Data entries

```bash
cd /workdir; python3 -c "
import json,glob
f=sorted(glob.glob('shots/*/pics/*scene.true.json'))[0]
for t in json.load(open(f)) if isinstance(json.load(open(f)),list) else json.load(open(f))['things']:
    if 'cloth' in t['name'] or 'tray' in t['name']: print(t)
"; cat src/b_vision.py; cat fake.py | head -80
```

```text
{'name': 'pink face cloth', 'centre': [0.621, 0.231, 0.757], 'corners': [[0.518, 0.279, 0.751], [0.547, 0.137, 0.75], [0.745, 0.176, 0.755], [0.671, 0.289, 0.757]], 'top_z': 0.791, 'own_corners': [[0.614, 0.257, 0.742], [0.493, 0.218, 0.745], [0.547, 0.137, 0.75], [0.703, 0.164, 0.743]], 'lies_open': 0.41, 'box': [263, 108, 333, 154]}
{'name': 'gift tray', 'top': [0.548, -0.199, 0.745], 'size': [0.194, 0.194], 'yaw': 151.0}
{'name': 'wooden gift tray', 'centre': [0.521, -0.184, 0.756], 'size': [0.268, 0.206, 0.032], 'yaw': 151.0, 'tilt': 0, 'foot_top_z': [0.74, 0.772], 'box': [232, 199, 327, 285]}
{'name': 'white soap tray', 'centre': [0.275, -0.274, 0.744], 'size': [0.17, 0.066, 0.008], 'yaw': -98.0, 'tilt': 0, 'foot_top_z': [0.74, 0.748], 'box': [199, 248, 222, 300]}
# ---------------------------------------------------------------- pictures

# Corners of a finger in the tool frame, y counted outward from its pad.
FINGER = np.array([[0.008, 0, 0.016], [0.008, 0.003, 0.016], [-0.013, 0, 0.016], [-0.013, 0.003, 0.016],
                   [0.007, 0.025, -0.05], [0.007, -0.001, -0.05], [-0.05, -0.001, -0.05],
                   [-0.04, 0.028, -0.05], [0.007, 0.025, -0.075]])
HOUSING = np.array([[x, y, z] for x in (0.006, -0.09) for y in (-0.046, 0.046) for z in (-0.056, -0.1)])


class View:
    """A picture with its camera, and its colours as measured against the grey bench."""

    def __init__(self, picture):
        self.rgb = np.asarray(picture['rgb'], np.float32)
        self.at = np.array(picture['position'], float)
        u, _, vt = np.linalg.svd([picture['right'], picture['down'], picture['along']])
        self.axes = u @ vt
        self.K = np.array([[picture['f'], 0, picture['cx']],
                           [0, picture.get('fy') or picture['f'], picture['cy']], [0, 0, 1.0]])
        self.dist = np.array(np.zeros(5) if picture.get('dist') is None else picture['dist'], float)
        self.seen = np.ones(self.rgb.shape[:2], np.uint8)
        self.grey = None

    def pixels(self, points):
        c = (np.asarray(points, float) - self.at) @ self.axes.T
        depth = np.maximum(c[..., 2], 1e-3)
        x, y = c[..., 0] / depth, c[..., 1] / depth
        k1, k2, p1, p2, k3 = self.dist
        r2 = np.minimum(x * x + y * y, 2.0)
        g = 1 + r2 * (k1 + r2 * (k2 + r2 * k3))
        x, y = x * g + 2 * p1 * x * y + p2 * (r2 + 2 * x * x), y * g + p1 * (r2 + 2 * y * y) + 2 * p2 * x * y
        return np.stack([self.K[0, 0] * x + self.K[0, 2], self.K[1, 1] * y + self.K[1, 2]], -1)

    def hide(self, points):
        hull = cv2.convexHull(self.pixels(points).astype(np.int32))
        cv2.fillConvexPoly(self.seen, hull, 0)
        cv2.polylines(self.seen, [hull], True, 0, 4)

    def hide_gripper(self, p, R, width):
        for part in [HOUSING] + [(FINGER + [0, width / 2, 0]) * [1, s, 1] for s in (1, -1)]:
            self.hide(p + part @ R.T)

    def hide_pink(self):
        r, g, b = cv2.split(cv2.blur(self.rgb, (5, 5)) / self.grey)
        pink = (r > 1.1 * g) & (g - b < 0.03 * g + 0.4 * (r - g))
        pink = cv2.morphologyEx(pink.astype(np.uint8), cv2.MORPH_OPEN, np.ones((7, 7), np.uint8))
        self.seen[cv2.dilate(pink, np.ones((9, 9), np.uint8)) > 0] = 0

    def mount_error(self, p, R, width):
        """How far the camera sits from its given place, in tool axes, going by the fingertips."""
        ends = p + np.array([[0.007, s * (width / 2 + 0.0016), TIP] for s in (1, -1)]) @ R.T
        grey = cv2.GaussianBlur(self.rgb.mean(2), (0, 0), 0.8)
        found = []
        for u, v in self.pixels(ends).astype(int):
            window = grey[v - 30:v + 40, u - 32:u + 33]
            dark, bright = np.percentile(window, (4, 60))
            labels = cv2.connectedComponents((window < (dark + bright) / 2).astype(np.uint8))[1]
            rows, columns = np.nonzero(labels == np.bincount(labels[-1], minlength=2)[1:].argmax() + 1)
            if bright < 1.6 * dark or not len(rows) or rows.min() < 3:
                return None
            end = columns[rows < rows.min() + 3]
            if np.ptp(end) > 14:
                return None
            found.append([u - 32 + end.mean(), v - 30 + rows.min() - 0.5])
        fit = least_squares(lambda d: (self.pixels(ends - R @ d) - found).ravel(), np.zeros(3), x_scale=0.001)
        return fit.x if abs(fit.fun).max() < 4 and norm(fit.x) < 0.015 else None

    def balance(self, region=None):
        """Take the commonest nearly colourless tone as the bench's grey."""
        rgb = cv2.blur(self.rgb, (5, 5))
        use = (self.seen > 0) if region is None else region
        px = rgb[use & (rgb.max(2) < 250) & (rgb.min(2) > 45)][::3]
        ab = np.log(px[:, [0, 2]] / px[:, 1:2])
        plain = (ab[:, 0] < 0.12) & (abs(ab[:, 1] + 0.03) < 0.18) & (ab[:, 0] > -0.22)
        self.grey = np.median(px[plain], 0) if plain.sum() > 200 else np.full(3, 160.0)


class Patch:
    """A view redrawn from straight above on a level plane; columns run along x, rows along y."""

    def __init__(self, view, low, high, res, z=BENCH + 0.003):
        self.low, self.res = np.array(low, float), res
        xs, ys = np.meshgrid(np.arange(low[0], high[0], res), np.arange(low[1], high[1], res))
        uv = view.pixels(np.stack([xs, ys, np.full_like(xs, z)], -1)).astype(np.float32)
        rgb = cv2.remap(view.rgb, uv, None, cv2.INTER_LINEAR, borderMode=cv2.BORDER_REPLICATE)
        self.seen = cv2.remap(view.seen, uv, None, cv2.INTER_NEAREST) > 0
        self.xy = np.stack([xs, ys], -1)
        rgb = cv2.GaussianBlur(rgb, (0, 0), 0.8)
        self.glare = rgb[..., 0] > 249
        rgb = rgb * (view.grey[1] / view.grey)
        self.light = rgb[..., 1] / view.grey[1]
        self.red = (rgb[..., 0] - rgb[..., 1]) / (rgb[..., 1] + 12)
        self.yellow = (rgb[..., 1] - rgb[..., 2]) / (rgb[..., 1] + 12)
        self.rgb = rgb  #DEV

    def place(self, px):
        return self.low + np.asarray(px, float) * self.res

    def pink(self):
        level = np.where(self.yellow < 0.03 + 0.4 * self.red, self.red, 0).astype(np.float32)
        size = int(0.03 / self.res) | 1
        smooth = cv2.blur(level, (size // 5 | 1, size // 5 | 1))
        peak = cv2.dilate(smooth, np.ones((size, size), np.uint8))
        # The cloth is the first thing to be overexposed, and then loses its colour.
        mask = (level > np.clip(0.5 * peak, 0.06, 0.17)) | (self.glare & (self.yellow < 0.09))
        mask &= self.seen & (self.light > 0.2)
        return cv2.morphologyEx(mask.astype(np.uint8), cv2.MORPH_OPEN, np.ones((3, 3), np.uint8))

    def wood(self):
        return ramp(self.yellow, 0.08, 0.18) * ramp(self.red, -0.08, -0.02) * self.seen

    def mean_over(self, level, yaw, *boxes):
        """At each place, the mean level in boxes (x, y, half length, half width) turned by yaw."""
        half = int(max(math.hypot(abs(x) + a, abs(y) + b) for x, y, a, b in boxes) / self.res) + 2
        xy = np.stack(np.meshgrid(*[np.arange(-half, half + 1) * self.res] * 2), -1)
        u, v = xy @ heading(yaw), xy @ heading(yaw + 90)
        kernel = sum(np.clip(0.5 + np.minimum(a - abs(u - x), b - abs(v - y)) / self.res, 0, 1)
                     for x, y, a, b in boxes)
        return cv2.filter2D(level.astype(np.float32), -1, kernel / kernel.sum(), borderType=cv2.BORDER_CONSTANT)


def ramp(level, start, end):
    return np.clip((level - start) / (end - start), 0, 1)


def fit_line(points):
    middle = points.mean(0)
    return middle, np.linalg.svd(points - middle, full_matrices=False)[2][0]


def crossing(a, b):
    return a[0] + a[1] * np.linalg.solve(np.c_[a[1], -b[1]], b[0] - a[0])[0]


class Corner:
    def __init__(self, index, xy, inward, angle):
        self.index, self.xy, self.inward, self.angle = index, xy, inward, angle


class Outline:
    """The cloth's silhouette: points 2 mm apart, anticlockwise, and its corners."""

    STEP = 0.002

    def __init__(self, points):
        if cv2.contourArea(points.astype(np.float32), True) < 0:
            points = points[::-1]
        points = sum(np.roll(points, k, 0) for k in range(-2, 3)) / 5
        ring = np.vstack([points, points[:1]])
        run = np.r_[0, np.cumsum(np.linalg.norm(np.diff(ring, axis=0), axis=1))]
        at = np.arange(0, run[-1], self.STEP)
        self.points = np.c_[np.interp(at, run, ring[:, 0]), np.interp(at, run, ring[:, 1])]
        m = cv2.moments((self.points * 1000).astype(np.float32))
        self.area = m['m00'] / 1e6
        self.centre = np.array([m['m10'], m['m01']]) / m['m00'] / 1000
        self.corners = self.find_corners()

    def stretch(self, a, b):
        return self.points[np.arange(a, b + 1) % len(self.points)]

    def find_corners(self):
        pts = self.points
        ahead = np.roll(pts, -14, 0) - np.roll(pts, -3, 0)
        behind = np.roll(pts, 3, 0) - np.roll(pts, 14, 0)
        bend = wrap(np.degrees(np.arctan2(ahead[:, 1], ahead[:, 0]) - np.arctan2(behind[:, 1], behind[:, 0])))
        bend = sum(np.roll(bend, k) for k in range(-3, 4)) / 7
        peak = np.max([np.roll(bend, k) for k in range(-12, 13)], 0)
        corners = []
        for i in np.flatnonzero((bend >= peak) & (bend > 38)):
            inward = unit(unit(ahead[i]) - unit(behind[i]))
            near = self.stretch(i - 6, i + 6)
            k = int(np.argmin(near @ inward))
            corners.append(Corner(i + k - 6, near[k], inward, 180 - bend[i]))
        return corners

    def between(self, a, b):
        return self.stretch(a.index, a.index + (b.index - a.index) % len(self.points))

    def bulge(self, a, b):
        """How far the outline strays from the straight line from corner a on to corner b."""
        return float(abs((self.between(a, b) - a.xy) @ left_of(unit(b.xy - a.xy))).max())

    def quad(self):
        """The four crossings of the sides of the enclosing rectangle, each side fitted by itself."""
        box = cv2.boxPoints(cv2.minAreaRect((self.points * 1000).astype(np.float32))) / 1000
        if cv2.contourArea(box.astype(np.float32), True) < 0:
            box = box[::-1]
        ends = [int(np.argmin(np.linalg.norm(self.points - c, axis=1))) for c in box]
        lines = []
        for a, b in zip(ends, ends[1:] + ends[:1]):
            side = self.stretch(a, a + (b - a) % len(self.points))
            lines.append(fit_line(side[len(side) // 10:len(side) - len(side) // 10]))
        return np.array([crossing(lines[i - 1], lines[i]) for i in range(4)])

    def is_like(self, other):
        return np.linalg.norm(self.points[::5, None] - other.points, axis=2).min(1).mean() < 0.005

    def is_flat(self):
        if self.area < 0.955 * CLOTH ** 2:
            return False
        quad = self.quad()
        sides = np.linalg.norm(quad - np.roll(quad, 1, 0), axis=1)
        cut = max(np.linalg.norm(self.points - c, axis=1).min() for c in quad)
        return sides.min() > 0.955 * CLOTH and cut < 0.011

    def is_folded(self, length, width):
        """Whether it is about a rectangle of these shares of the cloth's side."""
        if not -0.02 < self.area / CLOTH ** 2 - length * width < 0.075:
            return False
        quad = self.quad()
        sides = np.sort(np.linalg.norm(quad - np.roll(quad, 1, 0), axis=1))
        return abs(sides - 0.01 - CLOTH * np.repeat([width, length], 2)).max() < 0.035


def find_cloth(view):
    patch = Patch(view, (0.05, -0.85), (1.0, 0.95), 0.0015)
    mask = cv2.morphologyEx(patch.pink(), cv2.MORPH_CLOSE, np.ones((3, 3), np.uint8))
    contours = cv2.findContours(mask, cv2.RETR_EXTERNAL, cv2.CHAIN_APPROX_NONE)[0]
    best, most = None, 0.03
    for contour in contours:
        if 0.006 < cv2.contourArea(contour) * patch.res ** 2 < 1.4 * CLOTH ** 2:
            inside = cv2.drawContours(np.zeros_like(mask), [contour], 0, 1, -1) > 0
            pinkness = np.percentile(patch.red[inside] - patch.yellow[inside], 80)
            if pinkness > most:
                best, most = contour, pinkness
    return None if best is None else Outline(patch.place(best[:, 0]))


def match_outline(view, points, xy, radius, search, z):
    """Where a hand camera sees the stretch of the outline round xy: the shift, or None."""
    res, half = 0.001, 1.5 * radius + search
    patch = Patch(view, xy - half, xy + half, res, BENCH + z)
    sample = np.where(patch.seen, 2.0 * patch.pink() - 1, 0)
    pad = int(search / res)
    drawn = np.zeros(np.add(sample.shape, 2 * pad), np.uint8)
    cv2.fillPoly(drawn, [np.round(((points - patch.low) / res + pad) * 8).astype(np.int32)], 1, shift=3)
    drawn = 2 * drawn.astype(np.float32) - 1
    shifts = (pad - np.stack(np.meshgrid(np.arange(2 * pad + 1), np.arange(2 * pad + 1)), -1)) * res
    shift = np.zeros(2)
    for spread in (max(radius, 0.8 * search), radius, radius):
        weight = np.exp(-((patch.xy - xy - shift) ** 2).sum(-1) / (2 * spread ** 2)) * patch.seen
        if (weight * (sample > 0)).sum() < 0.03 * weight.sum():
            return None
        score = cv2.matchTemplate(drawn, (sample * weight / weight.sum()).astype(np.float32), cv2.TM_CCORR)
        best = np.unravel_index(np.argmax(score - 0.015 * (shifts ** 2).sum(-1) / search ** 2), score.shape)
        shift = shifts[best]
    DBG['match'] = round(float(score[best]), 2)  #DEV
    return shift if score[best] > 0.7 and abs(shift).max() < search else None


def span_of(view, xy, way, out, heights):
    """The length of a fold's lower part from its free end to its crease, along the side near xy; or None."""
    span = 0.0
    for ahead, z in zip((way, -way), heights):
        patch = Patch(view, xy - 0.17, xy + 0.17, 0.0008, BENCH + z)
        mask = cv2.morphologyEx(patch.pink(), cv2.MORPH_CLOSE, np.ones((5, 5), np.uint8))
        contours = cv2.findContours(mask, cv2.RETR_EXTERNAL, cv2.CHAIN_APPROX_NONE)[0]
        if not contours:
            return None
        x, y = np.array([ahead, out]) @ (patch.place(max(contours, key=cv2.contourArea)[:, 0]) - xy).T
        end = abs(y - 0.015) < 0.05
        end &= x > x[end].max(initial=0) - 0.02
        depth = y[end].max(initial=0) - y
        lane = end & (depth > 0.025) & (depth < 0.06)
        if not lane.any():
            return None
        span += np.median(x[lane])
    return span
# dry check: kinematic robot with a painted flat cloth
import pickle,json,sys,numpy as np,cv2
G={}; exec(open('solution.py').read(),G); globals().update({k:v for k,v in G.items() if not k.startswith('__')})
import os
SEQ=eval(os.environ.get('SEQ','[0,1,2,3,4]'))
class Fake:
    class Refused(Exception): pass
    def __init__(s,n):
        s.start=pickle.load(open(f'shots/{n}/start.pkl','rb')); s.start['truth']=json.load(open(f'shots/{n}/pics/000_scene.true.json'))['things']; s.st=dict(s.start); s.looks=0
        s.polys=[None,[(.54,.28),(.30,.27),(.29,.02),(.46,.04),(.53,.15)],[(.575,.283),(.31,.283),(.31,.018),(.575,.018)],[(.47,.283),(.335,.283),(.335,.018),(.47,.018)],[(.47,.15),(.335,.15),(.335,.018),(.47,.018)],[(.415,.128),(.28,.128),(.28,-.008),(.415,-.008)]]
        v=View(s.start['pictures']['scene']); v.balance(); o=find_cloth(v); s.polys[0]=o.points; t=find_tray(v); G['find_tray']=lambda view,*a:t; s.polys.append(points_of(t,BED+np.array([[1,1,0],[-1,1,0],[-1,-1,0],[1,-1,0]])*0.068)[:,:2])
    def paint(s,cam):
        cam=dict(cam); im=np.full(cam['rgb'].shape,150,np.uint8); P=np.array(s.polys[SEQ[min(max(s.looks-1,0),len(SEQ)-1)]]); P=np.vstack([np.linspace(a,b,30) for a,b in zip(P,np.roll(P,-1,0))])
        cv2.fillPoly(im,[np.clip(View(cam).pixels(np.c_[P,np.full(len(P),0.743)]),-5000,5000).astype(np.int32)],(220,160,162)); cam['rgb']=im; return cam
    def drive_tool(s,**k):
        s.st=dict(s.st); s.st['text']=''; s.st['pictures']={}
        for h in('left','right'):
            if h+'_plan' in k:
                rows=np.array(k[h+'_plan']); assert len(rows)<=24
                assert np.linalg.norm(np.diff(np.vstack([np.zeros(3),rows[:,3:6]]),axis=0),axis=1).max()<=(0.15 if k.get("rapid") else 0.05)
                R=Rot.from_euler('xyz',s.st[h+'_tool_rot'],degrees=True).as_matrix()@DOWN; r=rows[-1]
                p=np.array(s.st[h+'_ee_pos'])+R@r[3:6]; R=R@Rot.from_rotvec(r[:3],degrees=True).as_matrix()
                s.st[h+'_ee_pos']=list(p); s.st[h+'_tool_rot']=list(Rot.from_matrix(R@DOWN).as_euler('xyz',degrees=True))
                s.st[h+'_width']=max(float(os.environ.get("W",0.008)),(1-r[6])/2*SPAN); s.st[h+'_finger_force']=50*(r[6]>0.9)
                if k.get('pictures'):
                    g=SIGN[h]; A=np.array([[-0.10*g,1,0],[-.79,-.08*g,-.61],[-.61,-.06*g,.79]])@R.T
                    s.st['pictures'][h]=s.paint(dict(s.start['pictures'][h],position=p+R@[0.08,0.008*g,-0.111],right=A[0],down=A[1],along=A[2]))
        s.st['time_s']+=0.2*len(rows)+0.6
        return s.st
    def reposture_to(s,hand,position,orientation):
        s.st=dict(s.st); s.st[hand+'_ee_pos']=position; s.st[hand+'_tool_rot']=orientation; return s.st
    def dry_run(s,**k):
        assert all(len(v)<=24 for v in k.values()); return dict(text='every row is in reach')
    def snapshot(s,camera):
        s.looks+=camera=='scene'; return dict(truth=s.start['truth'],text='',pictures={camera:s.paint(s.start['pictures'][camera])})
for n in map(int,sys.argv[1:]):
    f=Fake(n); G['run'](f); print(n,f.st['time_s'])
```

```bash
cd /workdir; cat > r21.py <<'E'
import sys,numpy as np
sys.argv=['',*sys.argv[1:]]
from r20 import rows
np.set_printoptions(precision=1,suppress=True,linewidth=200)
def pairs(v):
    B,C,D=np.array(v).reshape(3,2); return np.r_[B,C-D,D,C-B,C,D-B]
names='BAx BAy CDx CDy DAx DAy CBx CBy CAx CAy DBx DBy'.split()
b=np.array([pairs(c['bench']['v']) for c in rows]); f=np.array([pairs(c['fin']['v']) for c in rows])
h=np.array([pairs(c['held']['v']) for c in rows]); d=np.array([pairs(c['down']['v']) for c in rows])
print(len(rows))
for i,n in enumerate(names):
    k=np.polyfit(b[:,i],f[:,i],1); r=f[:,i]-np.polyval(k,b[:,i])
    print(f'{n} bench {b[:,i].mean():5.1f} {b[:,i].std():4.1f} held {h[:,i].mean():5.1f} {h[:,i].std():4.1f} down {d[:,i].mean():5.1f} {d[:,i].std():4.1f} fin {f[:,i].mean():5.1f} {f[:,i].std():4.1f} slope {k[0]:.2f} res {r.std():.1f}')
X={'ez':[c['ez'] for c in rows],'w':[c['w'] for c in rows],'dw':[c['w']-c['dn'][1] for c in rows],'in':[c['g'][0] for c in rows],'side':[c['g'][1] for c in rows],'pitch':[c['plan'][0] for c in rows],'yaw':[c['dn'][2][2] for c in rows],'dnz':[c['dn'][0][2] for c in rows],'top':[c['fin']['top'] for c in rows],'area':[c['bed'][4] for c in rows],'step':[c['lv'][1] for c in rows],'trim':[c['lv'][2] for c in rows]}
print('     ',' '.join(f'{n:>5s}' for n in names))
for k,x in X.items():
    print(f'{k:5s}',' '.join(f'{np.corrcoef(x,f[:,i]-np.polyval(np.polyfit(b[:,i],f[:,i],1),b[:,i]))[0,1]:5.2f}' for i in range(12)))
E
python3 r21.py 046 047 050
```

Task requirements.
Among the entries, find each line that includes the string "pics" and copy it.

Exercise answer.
f=sorted(glob.glob('shots/*/pics/*scene.true.json'))[0]
        s.start=pickle.load(open(f'shots/{n}/start.pkl','rb')); s.start['truth']=json.load(open(f'shots/{n}/pics/000_scene.true.json'))['things']; s.st=dict(s.start); s.looks=0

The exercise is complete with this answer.